When we were too hot to dance anymore, Antonio said he knew a way to cool off. He led me away from the festival, toward the sea. I found myself standing on the city wall.
“This is my favorite spot,” he confided. “Look down.”
The sea, far below me, was calm. I could see all the way to the bottom in the moonlight. Blues and greens sparkled up at me – a feast of colors I’d never seen before.
I looked back at Antonio for a moment. His eyebrows lifted – barely perceptibly. Without counting out loud, we bent our knees and leapt out into the Adriatic in perfect synchrony.
The water was refreshing, but warm. We floated below the stars, sharing stories, sharing silences.
But then it was!
It literally worked like magic.
For years, I had no idea how or why it worked. I even asked on Quora, to no avail. Then, by chance, I happened to read the hottest book of the summer: The Dorito Effect: The Surprising New Truth About Food and Flavor. And all of my questions were answered.
It turns out that olive oil contains a natural anti-inflammatory -- a defensive plant secondary compound called oleocanthal, which activates similar inflammation pathways to ibuprofen. In a paper published in Nature, Gary Beauchamp and colleagues suggested that constant low-level doses of oleocanthal may explain why people who eat a Mediterranean Diet experience a reduced risk of cancer, heart disease and Alzheimer's.
It may also explain why the urchin spines slid so easily from my flesh a few hours after I applied the olive oil.
But you know what's crazy about oleocanthal? Novice olive oil tasters hate it! It causes itching and burning in the backs of their throats. Think about the first time you sampled olive oil -- there's a decent chance it made you cough.
Yet to connoisseurs, according to The Dorito Effect, "throat burning is a mark of quality." Olive oil can be rated on a one-, two-, of three-cough scale, where more coughs = better. Why?
Because fine olive oil contains more oleocanthal, and more oleocanthal produces more coughs. Even though, upon first exposure, we find the sensation unpleasant, we develop a learned flavor preference -- our body perceives a health benefit, and suddenly, coughing tastes delicious!

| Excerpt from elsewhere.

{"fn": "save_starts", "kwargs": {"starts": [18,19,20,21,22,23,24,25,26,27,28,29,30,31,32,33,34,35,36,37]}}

This isn't just a hypothesis. Research in both animals and humans proves that we are very good at learning flavor preferences based on health needs. For example, in 1976, a Ph.D. student at the University of Utah named Frederick Provenza intentionally fed sheep a diet that was low in phosphorus, a vital nutrient. Once they developed a deficiency, he began giving them feed that was flavored like maple (a flavor they had not encountered before) -- and, immediately afterwards, he would pump phosphorus directly into their stomach. In other words, the sheep never "tasted" the phosphorus. Just maple.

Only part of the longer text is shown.